When I first joined Inside Market Data, the top item on my to-do list was to understand just what, exactly, is market data. I'll admit that the first thing I did was to Google it, and did you know there's a Wikipedia page for market data?
But nothing helped more than actually speaking with people in the industry, from exchanges and vendors supplying market data to the end-users consuming that data and the technology providers supporting its delivery. After all, these are the people working with market data on a daily basis.
Maybe the US Commodity Futures Trading Commission had a similar idea in mind when it enlisted founder and chief executive Larry Tabb of research and consulting firm Tabb Group for its Technology Advisory Committee's new subcommittee on automated and high-frequency trading, which is tasked with, among other things, creating a definition for high-frequency trading. And I suspect this will require more than Wikipedia-which, by the way, does have a page for high-frequency trading.
The current lack of consensus around what constitutes high-frequency trading poses a major challenge, but establishing a common foundation for everyone to work from is a crucial first step towards the creation of any rules around it. Surely, Symmetricom, a provider of time-synchronization systems, could relate to the importance of ensuring everyone-or rather, every application-is working from the same information. This week, the vendor is releasing a clock card to help sync time across all of a customer's servers to within 600 nanoseconds of global time.
Having synchronized time across an infrastructure also means latency monitoring systems can more precisely identify delays, and if there's one thing perhaps everyone can agree on, it's that speed is key to high-frequency trading.
Fixnetix and NovaSparks are delivering on that speed with an alliance that sees the latter's FPGA feed handlers delivering sub-microsecond latency as a managed service, opening up access for those firms that may not have the resources or expertise to maintain such a deploy¬ment on their own. As Fixnetix's business development director Alasdair Moore notes, "While FPGA solutions generally deliver about a hundredth of the latency of software-based solutions, managing an FPGA device is very different from managing software. There's a whole new skill set involved."
Meanwhile, Tim King of Level 3 Communications in this issue's Open Platform examines how demand for low-latency network routes is extending beyond traders' home markets and increasingly to "secondary" financial centers across Asia, Eastern Europe and the Middle East.
In a bid to capture some of this growing demand, Hong Kong Exchanges and Clearing last week announced the launch of its HKEx Orion program, a $380 million project to overhaul its technology and deliver new market data distribution and market access services, connectivity networks and a new datacenter, which will ultimately improve the exchange's overall performance.
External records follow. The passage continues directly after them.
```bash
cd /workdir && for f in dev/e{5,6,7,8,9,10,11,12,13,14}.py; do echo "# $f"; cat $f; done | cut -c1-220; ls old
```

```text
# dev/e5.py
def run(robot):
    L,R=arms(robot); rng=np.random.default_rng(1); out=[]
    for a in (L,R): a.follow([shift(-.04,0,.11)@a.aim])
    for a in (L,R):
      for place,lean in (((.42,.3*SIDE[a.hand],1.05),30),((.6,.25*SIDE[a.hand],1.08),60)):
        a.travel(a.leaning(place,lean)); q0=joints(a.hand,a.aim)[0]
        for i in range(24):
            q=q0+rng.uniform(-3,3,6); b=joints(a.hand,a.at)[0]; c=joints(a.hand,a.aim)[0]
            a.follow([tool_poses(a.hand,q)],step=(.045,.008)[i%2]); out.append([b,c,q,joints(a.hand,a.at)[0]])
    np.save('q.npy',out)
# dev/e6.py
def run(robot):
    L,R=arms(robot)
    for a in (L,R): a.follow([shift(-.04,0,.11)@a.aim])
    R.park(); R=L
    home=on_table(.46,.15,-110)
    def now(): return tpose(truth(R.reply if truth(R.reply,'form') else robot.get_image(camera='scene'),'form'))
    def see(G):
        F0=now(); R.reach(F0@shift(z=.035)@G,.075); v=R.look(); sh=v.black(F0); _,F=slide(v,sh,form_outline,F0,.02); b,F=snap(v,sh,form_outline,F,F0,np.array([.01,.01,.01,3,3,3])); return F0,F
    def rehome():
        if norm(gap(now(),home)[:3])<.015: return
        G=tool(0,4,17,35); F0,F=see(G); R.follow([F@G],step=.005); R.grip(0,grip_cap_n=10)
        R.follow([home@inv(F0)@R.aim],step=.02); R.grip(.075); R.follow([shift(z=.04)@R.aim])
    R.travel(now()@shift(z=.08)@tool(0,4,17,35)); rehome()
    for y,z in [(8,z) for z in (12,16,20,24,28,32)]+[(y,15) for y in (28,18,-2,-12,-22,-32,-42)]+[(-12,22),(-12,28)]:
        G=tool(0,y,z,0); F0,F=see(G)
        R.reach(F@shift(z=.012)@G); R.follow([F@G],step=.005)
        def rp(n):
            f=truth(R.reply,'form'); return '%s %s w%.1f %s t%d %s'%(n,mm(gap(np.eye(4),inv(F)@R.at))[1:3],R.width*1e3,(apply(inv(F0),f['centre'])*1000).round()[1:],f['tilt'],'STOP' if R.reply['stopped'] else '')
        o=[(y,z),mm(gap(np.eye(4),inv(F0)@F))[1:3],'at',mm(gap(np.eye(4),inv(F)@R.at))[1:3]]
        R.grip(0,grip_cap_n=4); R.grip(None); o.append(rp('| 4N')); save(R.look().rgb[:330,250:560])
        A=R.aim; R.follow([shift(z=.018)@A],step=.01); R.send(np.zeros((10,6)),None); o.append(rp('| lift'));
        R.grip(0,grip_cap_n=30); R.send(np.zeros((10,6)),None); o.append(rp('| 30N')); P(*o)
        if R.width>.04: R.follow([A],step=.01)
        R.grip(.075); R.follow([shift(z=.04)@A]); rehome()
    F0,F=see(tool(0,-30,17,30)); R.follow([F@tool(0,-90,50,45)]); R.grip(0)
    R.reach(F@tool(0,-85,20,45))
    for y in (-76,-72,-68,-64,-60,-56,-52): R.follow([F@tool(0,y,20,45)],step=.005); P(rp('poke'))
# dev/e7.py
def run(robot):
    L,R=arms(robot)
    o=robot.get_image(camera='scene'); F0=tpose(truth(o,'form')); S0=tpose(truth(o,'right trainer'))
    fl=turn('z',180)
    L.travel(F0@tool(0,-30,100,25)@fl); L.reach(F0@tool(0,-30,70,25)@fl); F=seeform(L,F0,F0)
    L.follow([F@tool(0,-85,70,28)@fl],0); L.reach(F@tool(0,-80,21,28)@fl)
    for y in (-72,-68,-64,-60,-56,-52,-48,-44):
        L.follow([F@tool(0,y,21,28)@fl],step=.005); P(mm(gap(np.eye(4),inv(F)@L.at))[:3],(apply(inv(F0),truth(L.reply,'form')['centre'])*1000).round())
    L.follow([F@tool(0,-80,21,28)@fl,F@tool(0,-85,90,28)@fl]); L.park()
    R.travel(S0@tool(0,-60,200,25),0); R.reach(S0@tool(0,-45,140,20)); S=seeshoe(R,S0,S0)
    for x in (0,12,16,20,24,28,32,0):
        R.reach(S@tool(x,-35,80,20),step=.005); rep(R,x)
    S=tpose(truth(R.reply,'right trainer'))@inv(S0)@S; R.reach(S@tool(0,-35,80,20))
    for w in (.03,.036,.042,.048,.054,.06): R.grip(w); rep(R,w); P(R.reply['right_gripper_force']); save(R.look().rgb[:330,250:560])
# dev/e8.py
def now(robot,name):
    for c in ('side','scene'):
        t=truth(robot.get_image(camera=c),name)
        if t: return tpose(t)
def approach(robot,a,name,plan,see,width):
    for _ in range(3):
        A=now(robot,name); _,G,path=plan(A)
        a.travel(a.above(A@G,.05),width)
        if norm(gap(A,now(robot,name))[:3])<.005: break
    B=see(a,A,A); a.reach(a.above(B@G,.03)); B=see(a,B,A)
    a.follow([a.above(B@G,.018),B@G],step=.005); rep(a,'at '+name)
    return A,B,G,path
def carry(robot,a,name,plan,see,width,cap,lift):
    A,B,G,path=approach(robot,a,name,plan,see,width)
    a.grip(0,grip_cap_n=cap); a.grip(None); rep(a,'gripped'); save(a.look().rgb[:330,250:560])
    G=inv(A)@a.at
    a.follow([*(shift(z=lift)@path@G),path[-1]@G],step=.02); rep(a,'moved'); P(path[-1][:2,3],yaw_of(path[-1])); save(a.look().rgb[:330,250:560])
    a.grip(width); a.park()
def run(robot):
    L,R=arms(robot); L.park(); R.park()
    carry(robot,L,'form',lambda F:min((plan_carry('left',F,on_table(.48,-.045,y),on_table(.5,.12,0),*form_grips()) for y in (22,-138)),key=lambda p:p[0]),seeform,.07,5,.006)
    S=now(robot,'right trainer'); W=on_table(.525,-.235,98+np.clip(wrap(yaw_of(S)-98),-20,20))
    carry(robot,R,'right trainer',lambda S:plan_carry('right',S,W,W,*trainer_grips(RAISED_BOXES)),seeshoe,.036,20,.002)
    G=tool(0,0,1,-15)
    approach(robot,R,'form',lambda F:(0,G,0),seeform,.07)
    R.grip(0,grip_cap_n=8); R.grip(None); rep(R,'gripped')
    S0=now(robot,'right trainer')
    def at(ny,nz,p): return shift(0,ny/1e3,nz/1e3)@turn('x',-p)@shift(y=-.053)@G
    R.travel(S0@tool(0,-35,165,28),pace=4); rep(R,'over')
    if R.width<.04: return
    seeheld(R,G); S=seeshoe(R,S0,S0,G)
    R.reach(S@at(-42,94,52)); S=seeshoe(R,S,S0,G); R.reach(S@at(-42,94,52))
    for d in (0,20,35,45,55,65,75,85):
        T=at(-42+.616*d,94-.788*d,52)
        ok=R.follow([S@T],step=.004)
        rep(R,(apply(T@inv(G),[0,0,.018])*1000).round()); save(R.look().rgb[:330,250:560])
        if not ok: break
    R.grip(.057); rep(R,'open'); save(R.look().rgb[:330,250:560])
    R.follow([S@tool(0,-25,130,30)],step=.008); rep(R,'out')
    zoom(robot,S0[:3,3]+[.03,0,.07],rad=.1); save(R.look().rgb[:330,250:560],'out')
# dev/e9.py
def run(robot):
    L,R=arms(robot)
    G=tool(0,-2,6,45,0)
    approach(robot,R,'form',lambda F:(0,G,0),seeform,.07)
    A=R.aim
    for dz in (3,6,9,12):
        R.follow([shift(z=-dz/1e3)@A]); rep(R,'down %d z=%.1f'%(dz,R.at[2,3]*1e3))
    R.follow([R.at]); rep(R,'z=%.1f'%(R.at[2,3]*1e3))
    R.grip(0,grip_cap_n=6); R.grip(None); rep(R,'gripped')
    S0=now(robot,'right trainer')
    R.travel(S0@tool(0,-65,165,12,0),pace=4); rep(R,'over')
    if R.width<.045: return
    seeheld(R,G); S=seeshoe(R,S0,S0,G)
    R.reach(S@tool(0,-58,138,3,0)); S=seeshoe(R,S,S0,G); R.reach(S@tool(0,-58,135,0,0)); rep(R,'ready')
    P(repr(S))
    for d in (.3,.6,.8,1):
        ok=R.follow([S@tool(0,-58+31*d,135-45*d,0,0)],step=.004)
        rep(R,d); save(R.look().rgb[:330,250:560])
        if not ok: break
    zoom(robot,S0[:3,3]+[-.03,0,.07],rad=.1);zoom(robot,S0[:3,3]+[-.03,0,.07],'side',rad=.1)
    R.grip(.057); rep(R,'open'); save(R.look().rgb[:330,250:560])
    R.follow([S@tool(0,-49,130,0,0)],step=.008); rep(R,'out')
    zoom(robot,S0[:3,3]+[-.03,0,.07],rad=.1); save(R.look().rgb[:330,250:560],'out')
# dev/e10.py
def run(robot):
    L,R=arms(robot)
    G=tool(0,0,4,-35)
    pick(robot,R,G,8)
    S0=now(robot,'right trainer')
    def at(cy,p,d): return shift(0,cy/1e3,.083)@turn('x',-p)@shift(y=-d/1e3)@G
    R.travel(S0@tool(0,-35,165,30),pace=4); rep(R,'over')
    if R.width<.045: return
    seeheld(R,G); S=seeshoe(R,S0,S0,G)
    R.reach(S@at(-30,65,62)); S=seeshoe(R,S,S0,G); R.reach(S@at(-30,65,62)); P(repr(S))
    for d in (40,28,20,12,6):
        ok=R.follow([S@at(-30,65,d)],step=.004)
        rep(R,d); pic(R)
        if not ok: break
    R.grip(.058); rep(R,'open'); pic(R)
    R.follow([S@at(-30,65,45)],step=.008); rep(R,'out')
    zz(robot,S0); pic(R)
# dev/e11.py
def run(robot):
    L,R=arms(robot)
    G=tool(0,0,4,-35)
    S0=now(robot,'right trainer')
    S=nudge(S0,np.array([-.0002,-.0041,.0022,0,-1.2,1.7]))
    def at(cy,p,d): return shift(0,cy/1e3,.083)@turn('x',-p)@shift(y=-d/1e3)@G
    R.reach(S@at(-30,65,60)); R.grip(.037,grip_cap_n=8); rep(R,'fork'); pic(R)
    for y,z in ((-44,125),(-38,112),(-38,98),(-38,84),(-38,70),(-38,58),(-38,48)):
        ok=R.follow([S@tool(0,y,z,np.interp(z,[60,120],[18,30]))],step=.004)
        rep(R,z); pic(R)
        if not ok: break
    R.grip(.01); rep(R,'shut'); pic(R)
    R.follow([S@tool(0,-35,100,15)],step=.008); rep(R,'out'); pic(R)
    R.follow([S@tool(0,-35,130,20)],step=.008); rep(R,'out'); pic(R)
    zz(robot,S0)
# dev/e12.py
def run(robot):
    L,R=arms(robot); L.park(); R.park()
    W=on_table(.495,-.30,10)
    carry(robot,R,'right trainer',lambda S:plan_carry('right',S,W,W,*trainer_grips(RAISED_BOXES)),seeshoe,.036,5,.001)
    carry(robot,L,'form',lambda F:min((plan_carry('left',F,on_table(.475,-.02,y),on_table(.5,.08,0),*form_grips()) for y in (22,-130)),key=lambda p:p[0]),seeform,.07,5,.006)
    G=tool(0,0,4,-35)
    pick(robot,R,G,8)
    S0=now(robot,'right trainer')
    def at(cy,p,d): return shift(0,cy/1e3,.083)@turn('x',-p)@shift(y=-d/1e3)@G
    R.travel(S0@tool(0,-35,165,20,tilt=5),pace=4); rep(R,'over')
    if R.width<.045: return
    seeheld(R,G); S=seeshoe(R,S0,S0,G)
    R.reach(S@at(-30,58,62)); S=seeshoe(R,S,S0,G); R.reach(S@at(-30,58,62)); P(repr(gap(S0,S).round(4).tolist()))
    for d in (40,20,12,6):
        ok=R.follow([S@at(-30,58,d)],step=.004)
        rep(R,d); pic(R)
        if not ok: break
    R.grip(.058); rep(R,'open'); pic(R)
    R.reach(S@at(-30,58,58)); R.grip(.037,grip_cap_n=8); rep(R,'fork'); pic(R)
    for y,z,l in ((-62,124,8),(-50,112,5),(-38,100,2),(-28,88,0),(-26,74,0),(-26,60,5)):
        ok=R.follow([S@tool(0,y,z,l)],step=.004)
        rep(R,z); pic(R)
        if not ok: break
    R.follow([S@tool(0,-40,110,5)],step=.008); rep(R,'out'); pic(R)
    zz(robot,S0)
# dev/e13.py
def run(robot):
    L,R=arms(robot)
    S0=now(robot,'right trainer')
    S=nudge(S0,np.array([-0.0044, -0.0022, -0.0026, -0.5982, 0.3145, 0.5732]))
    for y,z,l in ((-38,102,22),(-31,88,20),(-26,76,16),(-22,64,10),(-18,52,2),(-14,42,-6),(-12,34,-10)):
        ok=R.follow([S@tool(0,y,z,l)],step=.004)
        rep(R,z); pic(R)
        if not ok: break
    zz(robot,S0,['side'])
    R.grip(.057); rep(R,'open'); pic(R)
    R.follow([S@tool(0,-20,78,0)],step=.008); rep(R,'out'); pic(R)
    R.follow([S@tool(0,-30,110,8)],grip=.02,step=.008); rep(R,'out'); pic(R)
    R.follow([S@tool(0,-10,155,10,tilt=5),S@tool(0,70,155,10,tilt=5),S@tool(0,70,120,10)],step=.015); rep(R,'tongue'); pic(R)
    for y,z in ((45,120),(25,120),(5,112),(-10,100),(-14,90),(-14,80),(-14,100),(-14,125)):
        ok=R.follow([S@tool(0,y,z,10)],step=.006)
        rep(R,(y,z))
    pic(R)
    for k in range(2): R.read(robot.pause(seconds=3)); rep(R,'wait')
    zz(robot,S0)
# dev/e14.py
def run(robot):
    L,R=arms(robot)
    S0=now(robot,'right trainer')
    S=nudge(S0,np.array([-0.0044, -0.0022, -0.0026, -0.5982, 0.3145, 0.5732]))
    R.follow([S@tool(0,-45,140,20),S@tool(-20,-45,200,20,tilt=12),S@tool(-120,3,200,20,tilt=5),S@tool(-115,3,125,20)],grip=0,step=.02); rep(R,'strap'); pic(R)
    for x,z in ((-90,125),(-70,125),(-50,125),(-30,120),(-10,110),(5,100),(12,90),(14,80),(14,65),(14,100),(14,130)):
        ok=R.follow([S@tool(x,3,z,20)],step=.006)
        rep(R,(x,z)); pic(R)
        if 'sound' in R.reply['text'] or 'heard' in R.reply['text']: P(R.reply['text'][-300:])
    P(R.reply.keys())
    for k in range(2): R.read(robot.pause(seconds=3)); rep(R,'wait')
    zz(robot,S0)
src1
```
HKEx has already recruited vendors-including Fixnetix, IPC, KVH and MarketPrizm-to be part of its "hosting ecosystem" in the new facility, which will go live at the end of this year, and will leverage NYSE Technologies' Exchange Data Publisher (XDP) data distribution platform for its HKEx Orion Market Data Platform, scheduled for launch in the second quarter of 2013. XDP will give HKEx the ability to distribute over 100,000 messages per second at microsecond latency.
So whatever definition the CFTC ultimately comes up with, I imagine it will need to leave room to account for continuing technological advances that keep shaving off latency, which then leads to the commoditization of what was once considered cutting edge. For some, low latency isn't fast enough anymore and they require ultra-low latency, but where is the line between low latency and ultra-low latency? And as high-frequency trading gets more advanced, and even mainstream, will we eventually see ultra-high-frequency trading?